Vergleichen wir das Schießen mit damals und jetzt, und die Fortschritte auf diesem Felde sind völlig ebenso bemerkbar. Wenn damals ein Schütze 60 Ringe in drei Schüssen that, so war das eine ganz besondere Leistung, jetzt aber wenn einer nicht mehr schießt wie das, und es kommt zur Preisvertheilung, begnügt er sich schon recht gerne mit einem der letzten Preise, denn es wäre ja immerhin möglich, daß er ganz leer ausginge.
Diesen Erfolg, meine Freunde, haben wir dadurch errungen, daß wir bei jeder Gelegenheit, wo es sich um das Interesse des Vereins handelte, unsere gegenseitigen Meinungen frei und wie Männer ausgetauscht haben, und einen einmal gefaßten Beschluß, wenn auch nicht nach der Ansicht eines Jeden richtig, doch nachher wie ein Mann unterstützt und zur Ausführung gebracht haben.
Lassen Sie uns daher auf dem betretenen Wege fortfahren, und ich glaube, Ihnen die Versicherung geben zu können, daß die Zeit kommen wird, wo ein Jeder von uns mit Stolz sagen wird: "Auch ich bin ein Mitglied dieses Vereins!"
Lauter Beifall folgte der Rede, und die Schützen begaben sich darauf nach den Schießständen, um mit dem Preisschießen zu beginnen. Dasselbe wurde bis zum Einbruche der Dämmerung fortgesetzt, aber manche Stunde nachher noch unterhielten sich die Besucher, die von den Hunderten und Tausenden, welche sich während des Nachmittags im Schützenparke eingefunden hatten, noch zurückgeblieben waren, fröhlich bei Musik, Tanz und geselliger Unterhaltung.
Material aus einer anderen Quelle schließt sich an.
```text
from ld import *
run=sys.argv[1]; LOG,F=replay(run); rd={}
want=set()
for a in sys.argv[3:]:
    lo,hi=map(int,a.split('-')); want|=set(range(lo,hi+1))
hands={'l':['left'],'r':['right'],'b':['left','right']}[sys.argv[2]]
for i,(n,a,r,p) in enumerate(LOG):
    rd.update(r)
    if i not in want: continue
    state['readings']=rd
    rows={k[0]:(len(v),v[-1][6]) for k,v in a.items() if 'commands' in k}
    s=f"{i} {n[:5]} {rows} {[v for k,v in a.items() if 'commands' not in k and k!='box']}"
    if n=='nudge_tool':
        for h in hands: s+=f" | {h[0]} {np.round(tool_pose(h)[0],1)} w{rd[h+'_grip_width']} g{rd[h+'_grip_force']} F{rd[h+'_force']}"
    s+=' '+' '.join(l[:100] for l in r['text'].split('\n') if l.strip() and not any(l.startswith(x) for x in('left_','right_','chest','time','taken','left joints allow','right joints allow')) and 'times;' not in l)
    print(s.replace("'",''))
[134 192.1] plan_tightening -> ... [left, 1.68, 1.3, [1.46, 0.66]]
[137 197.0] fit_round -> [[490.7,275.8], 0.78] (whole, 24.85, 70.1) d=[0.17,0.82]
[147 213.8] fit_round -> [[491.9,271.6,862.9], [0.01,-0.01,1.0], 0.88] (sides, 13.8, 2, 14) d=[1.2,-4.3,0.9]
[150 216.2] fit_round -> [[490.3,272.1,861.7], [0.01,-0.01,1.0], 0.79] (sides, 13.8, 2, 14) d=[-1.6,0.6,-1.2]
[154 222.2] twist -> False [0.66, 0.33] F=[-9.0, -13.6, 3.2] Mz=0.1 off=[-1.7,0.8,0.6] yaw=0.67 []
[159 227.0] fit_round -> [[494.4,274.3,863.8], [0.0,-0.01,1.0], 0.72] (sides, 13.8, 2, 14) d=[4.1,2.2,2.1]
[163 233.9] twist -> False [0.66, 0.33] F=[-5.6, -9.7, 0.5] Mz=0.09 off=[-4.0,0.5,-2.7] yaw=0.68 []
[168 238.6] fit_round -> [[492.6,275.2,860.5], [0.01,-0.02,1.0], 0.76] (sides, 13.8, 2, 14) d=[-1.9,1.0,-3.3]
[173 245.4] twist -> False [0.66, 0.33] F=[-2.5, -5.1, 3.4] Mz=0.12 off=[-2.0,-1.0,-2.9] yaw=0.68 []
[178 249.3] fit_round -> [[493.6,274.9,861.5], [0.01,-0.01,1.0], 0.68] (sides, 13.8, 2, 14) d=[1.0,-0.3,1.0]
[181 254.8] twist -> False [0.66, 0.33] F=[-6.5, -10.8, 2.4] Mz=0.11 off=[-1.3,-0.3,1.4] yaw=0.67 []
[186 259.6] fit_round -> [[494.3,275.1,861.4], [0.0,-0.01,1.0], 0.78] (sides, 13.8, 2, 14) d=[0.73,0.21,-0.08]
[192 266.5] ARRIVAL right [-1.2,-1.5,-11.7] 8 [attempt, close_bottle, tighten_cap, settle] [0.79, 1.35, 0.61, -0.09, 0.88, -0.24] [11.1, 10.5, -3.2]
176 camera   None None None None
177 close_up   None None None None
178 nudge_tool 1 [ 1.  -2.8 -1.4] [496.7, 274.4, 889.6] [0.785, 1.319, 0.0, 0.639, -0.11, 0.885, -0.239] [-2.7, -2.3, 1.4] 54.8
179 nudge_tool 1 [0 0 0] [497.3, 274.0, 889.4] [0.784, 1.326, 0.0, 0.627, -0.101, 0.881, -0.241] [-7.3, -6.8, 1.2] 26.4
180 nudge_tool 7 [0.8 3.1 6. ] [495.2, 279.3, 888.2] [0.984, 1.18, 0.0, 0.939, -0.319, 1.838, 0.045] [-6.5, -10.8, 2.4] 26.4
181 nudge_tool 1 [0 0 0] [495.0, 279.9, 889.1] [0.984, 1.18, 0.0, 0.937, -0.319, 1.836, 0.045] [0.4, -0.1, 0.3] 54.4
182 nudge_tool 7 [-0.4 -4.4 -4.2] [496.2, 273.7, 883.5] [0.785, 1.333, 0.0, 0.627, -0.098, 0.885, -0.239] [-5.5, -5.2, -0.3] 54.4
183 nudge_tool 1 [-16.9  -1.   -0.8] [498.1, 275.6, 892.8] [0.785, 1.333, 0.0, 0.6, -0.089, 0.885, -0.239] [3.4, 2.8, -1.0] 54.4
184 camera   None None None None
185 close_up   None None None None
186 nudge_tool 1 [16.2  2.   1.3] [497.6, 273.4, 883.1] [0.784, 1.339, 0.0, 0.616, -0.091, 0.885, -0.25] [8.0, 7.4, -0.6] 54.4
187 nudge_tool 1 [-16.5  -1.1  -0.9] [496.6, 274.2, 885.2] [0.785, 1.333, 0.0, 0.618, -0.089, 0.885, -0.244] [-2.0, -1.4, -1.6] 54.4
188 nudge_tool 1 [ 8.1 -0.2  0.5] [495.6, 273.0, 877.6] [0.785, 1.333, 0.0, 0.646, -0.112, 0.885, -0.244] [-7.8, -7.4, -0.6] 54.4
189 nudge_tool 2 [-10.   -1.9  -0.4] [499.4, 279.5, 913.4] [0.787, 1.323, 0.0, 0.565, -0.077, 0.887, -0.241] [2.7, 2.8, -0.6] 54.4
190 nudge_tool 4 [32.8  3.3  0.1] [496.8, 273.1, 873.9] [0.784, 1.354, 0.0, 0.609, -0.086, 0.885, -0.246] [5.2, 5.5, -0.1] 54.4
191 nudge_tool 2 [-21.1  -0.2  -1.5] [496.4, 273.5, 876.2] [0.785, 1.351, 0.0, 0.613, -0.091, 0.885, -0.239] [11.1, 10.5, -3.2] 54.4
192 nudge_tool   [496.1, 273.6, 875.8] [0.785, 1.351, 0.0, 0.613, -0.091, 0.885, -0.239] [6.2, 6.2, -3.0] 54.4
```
Gestern Morgen begannen die Schützen eifrig wieder nach der Scheibe zu schießen, und setzen das Preisschießen bis Nachmittag um vier Uhr fort. Dann wurden die Schießlisten geschlossen, und die Preise vertheilt. Den ersten Preis auf der Königsscheibe und damit das Ehrenamt des Schützenkönigs für das nächste Jahr hatte sich Hr. Heinrich Schroeder, Senior, errungen. Herr M. J. Rohlfs vollzog die Königskrönung, und begrüßte den König in einer launigen Rede. Auf den einzelnen Scheiben erwarben sich die nachbenannten glücklichen und geschickten Schützen Preise:
Ehren-Scheibe
Zehn-Schuß-Scheibe
Stich-Scheibe
Mann-Scheibe
Damen-Scheibe
Den Schluß den schönen Festes machte sodann gestern in den Abendstunden Feuerwerk und Beleuchtung des Parkes, sowie der große Festball, der unter ungetrübter Fröhlichkeit bis zur Mitternachtsstunde währte.